The Mudcat Café TM
Thread #166858   Message #4017411
Posted By: Raedwulf
06-Nov-19 - 02:12 AM
Thread Name: Folklore: Rumpelstiltskin, thousands of years old?
Subject: RE: Folklore: Rumpelstiltskin, thousands of years old?
Pseudonymous - thanks for the mention of Todorov. I did look up his narrative theory. As far as I can see from what's immediately (& perhaps superficially) available on the net, no it doesn't meet the "Silverberg Question". Todorov's theory is about the structure of how a story moves (& seems very reasonable to me); Silverberg's comments were about how there are only so many stories / motifs and, if you trouble to look at tales, you can reduce them all down to a small number of basic themes. But 'twas interesting ne'ertheless, forsooth!

Oh, heavens! did I just go Storyteller? *ahem*

Anne - I'm sure you already know, but just in case... People mostly never have travelled, only a special few. Until relatively recently (last 150 years or so), 10 miles away was a foreign country, more or less, for most folk even if they spoke the same language. I suspect that the few that travel have been as red blood cells to the 'fixed' other cells; carrying something with them, if you see what I mean.

Thus you have the Coggeshall stories - they tried to fish the moon out of a pond, to hedge in the cuckoo so that Spring would also not depart, fixed hurdles in a river bed to change its course... They're all classic "village of idiots" tales that are told of more than one place. There's a village on the Isle of Wight whose name I forget. There's Gotham in Notts, whose name I don't forget. In the case of Gotham, it's alleged that the idiocy was deliberate on their part (trying to avoid the imposition of a royal visit is the most common claim), but the point is that exactly the same tales are told, only the name of the village is different.
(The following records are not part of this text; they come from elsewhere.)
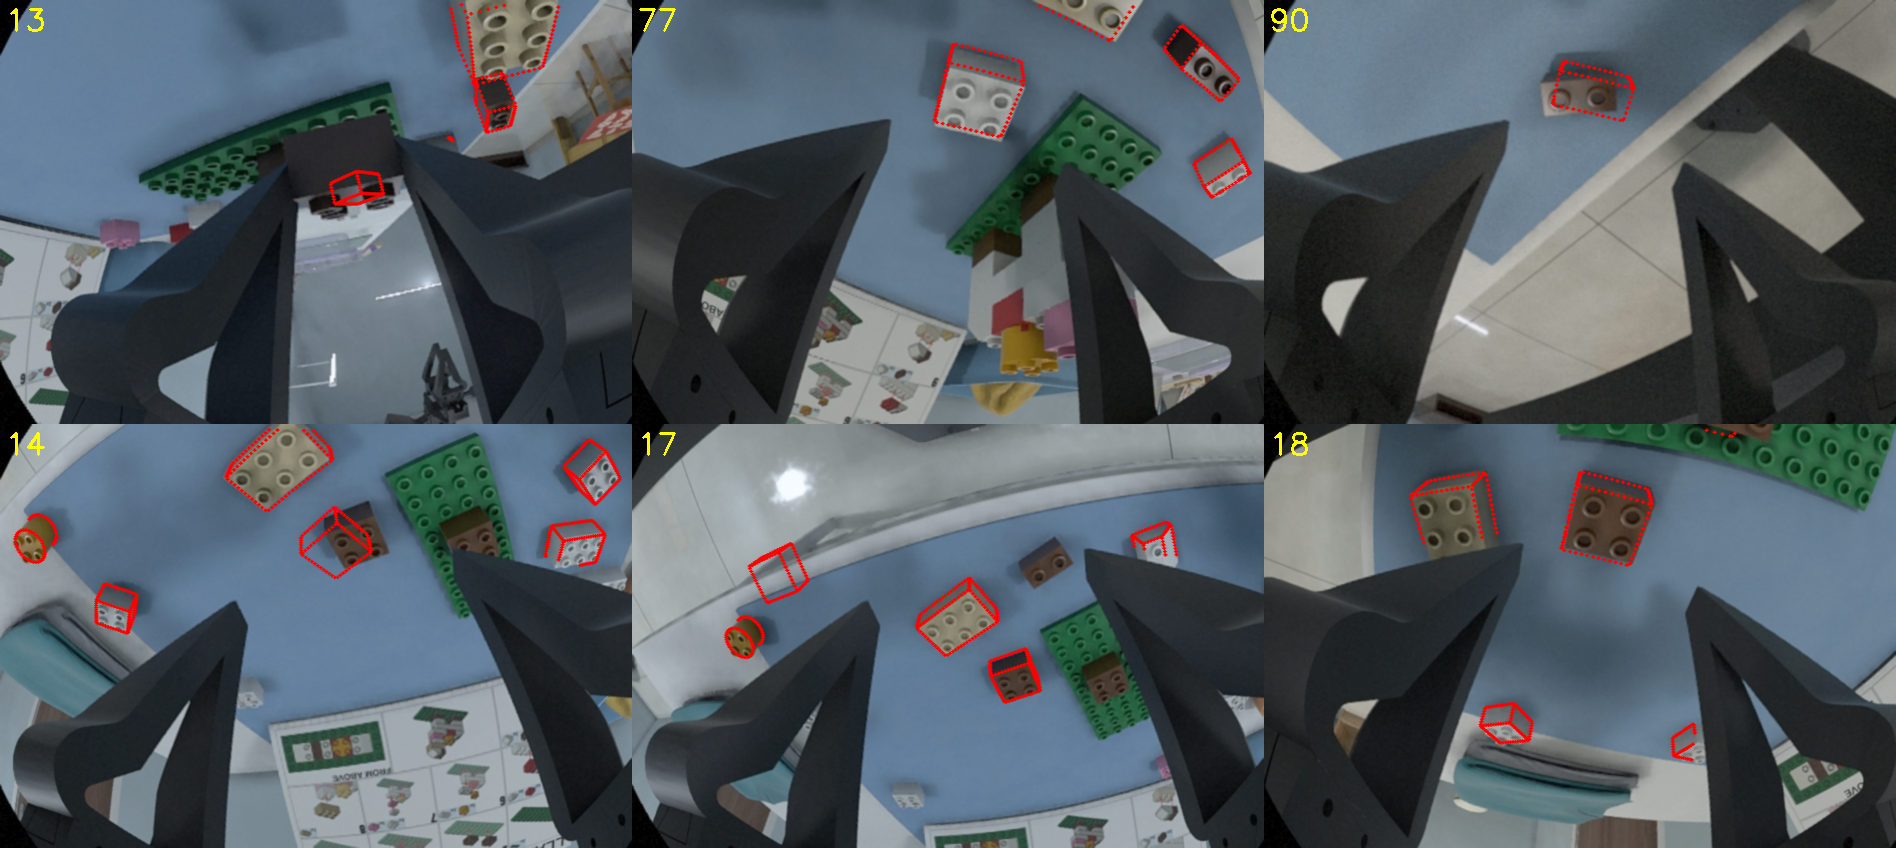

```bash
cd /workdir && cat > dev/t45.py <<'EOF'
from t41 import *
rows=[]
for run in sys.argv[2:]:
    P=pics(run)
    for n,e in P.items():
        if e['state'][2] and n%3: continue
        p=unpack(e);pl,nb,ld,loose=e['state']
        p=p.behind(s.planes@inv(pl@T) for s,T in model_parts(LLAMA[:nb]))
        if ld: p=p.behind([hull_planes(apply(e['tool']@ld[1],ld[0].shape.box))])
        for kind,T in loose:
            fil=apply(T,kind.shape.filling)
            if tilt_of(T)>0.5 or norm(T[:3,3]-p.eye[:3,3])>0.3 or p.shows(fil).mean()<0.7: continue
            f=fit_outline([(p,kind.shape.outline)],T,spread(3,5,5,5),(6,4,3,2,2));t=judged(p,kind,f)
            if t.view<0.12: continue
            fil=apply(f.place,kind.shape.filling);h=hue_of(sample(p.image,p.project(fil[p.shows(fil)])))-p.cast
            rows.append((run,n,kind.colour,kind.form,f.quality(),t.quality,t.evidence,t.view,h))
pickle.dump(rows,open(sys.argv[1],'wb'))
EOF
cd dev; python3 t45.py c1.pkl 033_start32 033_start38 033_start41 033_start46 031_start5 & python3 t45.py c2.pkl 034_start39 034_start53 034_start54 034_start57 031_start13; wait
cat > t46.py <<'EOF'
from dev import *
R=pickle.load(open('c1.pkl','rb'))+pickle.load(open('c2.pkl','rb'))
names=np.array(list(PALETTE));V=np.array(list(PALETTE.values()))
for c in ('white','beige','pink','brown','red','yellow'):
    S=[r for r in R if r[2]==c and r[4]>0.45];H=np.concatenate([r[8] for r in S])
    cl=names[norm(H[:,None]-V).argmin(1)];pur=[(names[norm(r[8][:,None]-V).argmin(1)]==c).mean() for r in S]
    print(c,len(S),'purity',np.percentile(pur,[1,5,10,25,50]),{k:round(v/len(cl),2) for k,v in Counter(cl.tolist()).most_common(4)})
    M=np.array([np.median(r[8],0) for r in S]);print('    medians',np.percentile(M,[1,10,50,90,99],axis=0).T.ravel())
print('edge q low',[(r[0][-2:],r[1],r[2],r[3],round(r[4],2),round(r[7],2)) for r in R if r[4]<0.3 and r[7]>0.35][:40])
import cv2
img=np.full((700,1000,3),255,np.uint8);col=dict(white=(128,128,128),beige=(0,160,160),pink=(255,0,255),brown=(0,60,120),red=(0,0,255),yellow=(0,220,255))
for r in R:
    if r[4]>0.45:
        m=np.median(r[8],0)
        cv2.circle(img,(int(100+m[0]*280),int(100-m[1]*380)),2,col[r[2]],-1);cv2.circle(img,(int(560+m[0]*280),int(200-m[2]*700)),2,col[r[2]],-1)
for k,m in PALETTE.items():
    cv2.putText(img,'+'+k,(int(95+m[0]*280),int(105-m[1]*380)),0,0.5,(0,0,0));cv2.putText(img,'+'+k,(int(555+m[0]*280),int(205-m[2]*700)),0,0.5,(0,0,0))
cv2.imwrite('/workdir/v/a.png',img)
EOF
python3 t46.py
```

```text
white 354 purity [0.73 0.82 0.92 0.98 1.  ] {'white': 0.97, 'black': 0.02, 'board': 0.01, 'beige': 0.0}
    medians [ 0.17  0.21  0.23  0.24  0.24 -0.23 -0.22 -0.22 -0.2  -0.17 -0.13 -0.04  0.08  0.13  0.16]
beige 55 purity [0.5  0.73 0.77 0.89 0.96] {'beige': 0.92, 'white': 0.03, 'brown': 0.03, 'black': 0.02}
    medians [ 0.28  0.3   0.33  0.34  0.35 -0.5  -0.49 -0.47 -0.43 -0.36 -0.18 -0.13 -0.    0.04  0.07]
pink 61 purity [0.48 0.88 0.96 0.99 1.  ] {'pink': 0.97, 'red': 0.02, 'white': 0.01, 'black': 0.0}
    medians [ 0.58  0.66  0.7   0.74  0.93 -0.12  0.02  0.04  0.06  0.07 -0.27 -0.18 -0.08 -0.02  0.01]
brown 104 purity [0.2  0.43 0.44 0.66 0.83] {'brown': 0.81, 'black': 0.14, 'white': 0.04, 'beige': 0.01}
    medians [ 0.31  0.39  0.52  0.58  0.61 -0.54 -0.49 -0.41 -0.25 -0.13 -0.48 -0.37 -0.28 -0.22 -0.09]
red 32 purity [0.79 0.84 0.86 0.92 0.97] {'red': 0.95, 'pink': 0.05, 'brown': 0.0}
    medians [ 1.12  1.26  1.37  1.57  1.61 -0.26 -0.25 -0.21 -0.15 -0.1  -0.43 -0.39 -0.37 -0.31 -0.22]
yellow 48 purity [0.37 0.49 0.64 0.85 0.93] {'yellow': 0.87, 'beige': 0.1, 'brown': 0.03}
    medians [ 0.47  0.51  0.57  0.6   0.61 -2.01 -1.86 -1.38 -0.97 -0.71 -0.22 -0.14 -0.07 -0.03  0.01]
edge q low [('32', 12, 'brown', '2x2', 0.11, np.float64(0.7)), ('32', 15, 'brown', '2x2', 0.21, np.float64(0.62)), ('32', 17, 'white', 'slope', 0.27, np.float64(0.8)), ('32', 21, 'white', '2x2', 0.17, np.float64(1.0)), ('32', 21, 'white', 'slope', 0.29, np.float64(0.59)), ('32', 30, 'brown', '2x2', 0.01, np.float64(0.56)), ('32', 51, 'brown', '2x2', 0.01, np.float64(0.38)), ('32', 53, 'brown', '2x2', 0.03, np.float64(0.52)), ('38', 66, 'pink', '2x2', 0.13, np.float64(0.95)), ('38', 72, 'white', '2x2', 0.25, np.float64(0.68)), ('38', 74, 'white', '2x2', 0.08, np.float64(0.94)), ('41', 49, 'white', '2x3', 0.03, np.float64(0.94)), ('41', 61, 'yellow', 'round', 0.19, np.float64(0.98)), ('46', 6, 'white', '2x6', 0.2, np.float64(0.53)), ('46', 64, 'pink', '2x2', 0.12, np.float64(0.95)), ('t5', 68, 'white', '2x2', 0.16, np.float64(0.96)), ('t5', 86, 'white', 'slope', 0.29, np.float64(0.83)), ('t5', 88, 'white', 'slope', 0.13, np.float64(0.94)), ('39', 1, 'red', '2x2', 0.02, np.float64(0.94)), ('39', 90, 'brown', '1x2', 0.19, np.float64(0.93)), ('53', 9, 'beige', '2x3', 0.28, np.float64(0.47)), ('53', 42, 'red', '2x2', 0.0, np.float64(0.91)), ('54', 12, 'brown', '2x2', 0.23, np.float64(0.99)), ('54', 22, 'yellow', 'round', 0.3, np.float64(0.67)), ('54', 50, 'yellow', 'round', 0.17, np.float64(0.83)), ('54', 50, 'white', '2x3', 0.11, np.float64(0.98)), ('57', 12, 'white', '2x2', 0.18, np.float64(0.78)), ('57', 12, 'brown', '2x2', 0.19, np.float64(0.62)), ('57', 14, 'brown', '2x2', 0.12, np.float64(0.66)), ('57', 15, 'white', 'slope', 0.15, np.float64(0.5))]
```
I don't doubt that you could find exactly the same tales in other parts of the UK & Northern Europe at least (everywhere has somewhere that is the butt of all the Stupids jokes!). As I said in my first post in the thread, stories get adapted to local colour. There's a class of folk tales known as wonder tales; there, perhaps, a storyteller would keep them foreign & exotic (although even that's not true, since you can find tales with exactly the same motifs & motives right across Europe & into Russia). But with most tales, it's the most natural thing in the world for a storyteller to make them more, if not entirely, local if for no other reason than it helps to interest the audience!